John asked Jackie how she got started with Sass, and about her workflow. She said she started with a Genesis theme that had Sass built-in, and learned a lot from a Treehouse course on Sass. Today, she is using Gulp as a task runner, with Post CSS as a post-processor. She also uses a package for media queries when compiling Sass to CSS. Jonathan said Codekit resembles task runners like Grunt and Gulp that set up Sass and compile CSS.

The panel talked about email layouts and CSS, which would be the final frontier of universal modern CSS support. Although Gmail recently announced they would be supporting media queries soon, most email clients don’t have modern CSS support the way the web does. Currently, the only foolproof way to render emails is to build HTML tables with inline CSS.

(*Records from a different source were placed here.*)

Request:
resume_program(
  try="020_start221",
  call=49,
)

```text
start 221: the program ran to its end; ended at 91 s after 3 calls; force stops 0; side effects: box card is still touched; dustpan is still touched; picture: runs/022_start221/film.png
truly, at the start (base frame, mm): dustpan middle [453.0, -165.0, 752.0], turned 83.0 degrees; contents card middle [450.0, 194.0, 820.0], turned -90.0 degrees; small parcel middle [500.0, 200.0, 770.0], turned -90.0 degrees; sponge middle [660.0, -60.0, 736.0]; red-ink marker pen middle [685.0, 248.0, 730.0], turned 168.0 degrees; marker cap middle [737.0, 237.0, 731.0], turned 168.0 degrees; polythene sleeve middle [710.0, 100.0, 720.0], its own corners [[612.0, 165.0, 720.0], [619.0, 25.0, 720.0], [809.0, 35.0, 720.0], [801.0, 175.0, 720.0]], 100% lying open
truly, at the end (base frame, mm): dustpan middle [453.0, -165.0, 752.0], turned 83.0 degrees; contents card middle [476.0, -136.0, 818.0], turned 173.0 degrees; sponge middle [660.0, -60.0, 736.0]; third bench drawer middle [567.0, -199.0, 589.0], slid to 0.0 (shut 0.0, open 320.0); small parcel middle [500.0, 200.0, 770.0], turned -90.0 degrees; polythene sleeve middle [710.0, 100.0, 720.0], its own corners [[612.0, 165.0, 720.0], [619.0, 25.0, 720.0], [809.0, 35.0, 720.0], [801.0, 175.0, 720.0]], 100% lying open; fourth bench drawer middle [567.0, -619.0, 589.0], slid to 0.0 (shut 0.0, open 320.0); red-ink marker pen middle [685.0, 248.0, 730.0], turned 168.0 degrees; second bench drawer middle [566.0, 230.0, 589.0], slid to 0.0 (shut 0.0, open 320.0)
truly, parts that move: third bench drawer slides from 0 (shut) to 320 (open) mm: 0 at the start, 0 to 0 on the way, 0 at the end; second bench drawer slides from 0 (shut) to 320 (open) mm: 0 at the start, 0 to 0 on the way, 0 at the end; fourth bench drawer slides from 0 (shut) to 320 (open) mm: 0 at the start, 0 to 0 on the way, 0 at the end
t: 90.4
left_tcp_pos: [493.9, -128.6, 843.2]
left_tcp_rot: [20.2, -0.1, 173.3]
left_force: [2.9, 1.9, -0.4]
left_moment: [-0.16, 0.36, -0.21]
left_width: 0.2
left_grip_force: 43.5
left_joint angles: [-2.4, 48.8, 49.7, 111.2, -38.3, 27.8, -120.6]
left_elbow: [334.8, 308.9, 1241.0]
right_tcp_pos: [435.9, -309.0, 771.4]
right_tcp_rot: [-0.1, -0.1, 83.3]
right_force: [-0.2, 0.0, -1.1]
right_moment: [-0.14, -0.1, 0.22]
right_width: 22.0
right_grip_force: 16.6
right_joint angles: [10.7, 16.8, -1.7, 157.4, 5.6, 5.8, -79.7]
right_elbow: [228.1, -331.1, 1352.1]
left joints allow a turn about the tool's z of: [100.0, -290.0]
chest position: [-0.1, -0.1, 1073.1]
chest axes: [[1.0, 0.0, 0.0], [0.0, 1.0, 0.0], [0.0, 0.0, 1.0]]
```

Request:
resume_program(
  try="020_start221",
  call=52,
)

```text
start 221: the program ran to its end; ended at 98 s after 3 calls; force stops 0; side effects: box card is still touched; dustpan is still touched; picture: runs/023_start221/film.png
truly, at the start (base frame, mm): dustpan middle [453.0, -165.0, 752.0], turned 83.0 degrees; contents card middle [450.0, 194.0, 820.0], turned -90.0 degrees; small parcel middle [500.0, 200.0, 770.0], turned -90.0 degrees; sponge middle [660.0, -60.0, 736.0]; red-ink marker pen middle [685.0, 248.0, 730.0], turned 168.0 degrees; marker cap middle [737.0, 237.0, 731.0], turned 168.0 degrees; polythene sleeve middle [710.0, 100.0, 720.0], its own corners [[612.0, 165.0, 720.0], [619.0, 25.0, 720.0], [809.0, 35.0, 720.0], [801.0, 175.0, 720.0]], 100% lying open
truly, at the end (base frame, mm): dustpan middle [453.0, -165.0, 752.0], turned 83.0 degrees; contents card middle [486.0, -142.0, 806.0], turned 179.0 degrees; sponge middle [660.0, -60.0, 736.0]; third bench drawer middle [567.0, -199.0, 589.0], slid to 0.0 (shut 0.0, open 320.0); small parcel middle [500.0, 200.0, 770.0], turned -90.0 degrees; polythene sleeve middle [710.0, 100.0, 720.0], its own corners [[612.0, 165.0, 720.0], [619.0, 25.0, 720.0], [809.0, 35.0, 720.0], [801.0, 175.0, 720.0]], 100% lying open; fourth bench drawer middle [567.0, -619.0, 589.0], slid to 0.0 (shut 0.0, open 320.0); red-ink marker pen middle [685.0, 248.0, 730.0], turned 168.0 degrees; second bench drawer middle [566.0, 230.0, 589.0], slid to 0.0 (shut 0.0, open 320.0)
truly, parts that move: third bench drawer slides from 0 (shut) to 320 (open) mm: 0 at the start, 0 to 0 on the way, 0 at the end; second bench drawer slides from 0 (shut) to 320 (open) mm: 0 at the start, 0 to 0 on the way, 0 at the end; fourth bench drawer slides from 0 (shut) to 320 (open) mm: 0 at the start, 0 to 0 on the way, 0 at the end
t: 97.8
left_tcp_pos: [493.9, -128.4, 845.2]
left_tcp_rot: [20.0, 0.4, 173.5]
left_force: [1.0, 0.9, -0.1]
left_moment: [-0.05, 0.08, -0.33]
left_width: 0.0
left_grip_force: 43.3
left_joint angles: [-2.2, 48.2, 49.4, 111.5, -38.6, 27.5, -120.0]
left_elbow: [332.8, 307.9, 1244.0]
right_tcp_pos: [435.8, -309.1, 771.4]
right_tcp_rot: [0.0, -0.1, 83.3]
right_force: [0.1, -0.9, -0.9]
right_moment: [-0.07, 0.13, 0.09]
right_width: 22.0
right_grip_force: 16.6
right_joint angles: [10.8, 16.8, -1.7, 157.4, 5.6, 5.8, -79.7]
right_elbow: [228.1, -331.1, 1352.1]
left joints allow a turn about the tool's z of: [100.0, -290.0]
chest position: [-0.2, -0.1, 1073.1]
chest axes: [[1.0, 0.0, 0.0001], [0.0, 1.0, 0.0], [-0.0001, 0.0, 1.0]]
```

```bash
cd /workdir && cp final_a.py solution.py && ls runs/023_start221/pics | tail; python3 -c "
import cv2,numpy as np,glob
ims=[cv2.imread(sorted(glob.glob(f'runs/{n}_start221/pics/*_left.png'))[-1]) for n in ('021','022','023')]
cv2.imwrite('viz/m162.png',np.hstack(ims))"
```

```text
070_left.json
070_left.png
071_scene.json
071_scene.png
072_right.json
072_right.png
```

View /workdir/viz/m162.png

Next, we talked about CSS Grid, which is not supported in browsers currently, but will be in the next couple of years. CSS Grid is like Flexbox, but instead of a one-dimensional grid, it is a two-dimensional grid. Jackie mentioned Grid by Example as a site that explains how CSS Grid works. This will allow for more complicated web design.

We asked the panel what sites or things they saw that were innovative uses of CSS. Jackie mentioned Codepen having tons of innovative applications. Sallie mentioned CSS-only carousels and CSS Shapes as things she thought were amazing. John mentioned higher-end agency sites and the DConstruct 2015 website as innovative uses of CSS.

John asked the panel who they thought people should follow to learn more about CSS. Alex said Chris Coyier of CSS-Tricks. Jackie recommended Sara Soueidan, Rachel Andrew, and Brad Frost. Sallie said follow A List Apart, Smashing Magazine, Designer News, and Eric Meyer. John said you should follow Harry Roberts, Nicole Sullivan, Jonathan Snook, Andy Clarke, and Daniel Eden.